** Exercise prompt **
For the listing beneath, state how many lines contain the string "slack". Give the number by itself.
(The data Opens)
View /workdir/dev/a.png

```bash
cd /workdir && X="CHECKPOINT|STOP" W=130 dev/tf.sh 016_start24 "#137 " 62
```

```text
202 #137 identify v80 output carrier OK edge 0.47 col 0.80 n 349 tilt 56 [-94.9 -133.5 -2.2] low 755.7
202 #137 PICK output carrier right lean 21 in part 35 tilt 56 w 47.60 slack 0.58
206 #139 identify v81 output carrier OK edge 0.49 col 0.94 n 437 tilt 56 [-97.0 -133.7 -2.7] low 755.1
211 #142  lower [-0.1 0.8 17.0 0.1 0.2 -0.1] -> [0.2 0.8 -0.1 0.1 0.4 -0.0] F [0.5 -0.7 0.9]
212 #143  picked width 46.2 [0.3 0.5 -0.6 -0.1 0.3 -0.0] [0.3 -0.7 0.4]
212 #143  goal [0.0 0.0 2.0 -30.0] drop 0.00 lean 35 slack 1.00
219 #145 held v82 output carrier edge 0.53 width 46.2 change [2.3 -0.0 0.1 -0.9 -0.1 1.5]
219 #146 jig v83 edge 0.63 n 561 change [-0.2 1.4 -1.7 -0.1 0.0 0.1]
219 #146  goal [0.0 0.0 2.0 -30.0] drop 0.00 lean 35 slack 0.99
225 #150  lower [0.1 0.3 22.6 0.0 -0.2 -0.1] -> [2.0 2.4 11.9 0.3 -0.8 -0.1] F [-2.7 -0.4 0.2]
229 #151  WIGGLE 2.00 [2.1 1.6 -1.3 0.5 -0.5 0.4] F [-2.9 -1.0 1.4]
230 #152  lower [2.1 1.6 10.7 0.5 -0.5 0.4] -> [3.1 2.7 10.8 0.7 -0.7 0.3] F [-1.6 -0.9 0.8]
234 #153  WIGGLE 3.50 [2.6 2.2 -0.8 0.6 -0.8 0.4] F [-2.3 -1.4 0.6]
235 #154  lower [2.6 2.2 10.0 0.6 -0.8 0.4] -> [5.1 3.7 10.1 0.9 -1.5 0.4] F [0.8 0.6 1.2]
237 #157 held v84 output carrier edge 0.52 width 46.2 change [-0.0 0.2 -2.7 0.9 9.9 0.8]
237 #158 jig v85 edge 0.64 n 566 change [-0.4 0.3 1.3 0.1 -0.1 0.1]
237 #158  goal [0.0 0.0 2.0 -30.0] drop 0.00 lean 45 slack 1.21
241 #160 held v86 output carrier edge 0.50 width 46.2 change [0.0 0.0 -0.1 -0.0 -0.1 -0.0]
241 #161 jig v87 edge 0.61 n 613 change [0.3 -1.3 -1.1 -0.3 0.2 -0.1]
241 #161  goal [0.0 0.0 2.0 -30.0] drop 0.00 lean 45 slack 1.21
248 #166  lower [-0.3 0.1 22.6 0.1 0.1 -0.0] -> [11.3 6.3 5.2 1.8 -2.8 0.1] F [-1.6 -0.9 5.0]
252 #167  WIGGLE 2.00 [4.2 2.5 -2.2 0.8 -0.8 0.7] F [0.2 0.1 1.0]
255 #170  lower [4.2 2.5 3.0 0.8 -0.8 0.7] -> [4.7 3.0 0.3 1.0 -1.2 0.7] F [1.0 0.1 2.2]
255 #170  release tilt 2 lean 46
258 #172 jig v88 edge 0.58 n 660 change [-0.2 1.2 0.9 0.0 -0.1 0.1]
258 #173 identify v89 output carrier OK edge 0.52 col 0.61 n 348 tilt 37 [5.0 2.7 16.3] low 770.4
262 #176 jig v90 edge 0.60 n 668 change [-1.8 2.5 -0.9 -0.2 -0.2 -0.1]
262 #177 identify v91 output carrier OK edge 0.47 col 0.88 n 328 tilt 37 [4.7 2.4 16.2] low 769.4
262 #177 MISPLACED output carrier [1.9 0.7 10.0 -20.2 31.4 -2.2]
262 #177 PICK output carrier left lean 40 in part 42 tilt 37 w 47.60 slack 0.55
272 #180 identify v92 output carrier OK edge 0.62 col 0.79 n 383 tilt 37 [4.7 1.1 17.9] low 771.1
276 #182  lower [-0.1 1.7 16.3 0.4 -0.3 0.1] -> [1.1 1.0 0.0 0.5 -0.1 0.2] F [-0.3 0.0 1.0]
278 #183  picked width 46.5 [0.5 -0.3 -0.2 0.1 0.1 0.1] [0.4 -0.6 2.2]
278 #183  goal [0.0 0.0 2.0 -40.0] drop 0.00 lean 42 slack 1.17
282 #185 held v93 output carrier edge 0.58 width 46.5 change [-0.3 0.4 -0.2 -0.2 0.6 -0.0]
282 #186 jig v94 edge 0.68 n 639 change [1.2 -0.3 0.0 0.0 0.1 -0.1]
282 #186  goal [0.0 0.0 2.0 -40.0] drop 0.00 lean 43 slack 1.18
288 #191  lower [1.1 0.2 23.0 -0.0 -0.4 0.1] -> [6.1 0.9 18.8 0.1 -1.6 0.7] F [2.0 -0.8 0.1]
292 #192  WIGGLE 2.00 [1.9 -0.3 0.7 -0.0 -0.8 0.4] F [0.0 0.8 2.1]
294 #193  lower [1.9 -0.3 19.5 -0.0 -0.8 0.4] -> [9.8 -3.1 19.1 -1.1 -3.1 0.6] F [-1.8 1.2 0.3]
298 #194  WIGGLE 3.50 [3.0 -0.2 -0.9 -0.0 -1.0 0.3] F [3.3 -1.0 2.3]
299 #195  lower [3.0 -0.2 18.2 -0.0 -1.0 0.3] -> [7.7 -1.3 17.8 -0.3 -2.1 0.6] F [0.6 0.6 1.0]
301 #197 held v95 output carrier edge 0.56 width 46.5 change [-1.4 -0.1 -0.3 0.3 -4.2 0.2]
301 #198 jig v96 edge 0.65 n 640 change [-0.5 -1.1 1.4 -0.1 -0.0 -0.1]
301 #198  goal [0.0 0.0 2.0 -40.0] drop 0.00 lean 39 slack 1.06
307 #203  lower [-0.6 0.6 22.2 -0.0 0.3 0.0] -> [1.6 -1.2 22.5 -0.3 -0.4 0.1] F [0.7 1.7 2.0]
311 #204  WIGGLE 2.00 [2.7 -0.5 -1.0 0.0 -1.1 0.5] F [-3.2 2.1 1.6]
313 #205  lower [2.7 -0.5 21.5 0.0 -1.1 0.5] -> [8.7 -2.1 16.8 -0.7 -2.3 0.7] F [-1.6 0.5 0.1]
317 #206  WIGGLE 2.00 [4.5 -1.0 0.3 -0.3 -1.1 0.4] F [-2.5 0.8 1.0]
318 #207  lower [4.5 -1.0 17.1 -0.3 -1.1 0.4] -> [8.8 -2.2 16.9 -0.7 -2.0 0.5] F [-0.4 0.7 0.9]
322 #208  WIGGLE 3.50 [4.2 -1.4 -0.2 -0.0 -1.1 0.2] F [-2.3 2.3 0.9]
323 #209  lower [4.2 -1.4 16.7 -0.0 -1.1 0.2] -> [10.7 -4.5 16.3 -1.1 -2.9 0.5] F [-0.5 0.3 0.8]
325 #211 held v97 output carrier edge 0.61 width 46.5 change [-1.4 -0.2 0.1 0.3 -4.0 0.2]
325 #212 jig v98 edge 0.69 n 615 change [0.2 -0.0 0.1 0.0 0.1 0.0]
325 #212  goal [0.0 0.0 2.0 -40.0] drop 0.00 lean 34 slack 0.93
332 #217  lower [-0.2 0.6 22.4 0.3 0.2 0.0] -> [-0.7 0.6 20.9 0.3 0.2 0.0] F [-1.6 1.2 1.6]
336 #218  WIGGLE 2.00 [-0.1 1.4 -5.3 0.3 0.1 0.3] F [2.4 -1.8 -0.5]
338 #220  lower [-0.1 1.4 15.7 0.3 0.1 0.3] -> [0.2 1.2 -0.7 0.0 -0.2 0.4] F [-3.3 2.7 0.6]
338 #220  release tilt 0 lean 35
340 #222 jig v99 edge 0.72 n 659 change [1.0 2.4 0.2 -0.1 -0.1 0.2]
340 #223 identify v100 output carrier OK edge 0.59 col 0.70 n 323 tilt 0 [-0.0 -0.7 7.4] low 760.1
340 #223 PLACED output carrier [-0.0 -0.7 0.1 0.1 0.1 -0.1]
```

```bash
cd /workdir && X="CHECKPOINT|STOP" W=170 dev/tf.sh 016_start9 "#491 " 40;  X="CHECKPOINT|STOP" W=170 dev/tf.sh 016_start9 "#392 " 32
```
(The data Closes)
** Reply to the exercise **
10